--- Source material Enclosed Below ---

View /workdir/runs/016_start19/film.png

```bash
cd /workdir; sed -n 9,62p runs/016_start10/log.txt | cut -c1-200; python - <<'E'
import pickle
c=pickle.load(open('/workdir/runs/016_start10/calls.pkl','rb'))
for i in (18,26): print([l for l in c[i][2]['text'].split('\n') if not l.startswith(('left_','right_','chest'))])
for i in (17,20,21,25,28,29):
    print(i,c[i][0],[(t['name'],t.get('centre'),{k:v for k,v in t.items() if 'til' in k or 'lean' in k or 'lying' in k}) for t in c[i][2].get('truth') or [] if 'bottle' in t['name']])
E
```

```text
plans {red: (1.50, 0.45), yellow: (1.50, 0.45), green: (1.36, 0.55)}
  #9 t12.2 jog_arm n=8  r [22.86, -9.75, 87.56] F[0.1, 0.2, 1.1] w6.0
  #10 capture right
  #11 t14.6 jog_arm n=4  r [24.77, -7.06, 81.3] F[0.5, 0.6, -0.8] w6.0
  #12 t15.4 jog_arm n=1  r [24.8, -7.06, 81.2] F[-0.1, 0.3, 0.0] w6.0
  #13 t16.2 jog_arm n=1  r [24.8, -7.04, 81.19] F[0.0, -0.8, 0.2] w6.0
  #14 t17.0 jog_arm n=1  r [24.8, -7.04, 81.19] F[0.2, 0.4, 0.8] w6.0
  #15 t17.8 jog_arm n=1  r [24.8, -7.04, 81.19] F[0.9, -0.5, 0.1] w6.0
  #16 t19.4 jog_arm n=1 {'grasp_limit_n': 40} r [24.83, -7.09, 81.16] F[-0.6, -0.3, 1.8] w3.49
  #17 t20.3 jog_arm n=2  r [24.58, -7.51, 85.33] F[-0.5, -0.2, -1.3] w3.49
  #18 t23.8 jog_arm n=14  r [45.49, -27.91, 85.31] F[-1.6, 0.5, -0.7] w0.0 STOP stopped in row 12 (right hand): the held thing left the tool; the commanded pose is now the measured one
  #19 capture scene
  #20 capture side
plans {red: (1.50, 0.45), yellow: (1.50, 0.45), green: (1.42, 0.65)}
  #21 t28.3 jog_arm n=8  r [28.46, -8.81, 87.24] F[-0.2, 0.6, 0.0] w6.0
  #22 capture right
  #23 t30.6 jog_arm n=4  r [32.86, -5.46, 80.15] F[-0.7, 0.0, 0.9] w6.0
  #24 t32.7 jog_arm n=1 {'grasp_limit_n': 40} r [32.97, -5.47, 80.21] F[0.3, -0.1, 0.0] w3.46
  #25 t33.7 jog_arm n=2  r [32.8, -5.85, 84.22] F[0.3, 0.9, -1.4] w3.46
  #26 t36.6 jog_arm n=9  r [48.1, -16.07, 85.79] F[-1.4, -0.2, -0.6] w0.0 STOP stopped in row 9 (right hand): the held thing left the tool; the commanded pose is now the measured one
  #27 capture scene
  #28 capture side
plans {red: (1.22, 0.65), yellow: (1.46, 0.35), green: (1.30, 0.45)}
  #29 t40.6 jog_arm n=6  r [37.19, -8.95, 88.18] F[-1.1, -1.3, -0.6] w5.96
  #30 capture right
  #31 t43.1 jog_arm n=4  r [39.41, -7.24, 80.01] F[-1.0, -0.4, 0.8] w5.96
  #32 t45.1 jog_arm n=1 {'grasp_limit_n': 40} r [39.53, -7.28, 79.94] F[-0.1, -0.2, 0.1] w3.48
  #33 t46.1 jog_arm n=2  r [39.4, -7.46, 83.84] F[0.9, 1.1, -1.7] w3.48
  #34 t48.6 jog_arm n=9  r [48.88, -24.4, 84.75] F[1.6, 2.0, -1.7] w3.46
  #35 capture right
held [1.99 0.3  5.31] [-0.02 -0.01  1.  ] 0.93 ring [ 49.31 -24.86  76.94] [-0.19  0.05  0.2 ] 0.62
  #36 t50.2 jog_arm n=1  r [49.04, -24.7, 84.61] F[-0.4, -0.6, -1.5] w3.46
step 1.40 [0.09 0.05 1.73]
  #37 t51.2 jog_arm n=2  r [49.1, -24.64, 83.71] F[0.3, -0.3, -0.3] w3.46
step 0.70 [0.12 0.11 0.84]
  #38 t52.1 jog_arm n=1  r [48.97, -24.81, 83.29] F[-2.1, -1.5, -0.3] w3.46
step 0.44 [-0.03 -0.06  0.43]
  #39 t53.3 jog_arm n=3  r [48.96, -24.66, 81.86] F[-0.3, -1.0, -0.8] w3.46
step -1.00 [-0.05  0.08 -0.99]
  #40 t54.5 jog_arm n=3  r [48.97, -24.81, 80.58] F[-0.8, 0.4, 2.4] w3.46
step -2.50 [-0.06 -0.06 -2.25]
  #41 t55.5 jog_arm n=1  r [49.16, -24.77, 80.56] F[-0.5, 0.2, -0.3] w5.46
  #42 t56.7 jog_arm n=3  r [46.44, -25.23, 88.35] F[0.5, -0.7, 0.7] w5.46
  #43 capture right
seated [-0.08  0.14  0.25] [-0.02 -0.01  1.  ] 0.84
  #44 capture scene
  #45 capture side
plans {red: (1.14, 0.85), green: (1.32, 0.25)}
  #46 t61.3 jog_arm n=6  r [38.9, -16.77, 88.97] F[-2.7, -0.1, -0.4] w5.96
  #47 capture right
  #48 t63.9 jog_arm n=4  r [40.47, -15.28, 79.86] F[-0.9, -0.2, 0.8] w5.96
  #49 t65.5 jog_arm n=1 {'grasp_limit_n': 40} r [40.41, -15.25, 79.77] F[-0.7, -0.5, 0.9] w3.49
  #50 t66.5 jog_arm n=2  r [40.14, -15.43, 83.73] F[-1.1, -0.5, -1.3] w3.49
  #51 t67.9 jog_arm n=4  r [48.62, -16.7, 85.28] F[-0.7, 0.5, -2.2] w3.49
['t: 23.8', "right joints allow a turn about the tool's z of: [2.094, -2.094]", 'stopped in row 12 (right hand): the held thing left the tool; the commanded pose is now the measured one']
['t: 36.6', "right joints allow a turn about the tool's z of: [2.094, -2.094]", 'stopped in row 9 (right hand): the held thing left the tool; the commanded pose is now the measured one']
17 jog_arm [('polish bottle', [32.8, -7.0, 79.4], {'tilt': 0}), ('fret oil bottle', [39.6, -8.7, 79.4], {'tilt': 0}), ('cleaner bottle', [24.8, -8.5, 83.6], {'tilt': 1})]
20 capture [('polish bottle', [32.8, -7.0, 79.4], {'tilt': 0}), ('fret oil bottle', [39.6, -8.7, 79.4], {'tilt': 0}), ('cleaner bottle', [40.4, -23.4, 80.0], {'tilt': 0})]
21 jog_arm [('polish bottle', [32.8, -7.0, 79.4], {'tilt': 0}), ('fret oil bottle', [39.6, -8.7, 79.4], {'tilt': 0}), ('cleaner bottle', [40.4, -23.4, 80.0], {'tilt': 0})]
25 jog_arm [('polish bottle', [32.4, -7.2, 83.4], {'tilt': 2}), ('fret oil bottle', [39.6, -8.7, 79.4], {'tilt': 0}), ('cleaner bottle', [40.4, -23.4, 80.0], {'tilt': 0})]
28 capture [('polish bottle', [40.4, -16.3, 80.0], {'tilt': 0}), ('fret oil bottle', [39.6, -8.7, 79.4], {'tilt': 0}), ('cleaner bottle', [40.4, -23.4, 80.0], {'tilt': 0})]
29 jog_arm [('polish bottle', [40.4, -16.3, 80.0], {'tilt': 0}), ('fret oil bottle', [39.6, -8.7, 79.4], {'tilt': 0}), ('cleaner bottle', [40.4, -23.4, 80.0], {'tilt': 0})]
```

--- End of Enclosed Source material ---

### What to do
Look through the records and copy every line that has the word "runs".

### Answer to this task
View /workdir/runs/016_start19/film.png
cd /workdir; sed -n 9,62p runs/016_start10/log.txt | cut -c1-200; python - <<'E'
c=pickle.load(open('/workdir/runs/016_start10/calls.pkl','rb'))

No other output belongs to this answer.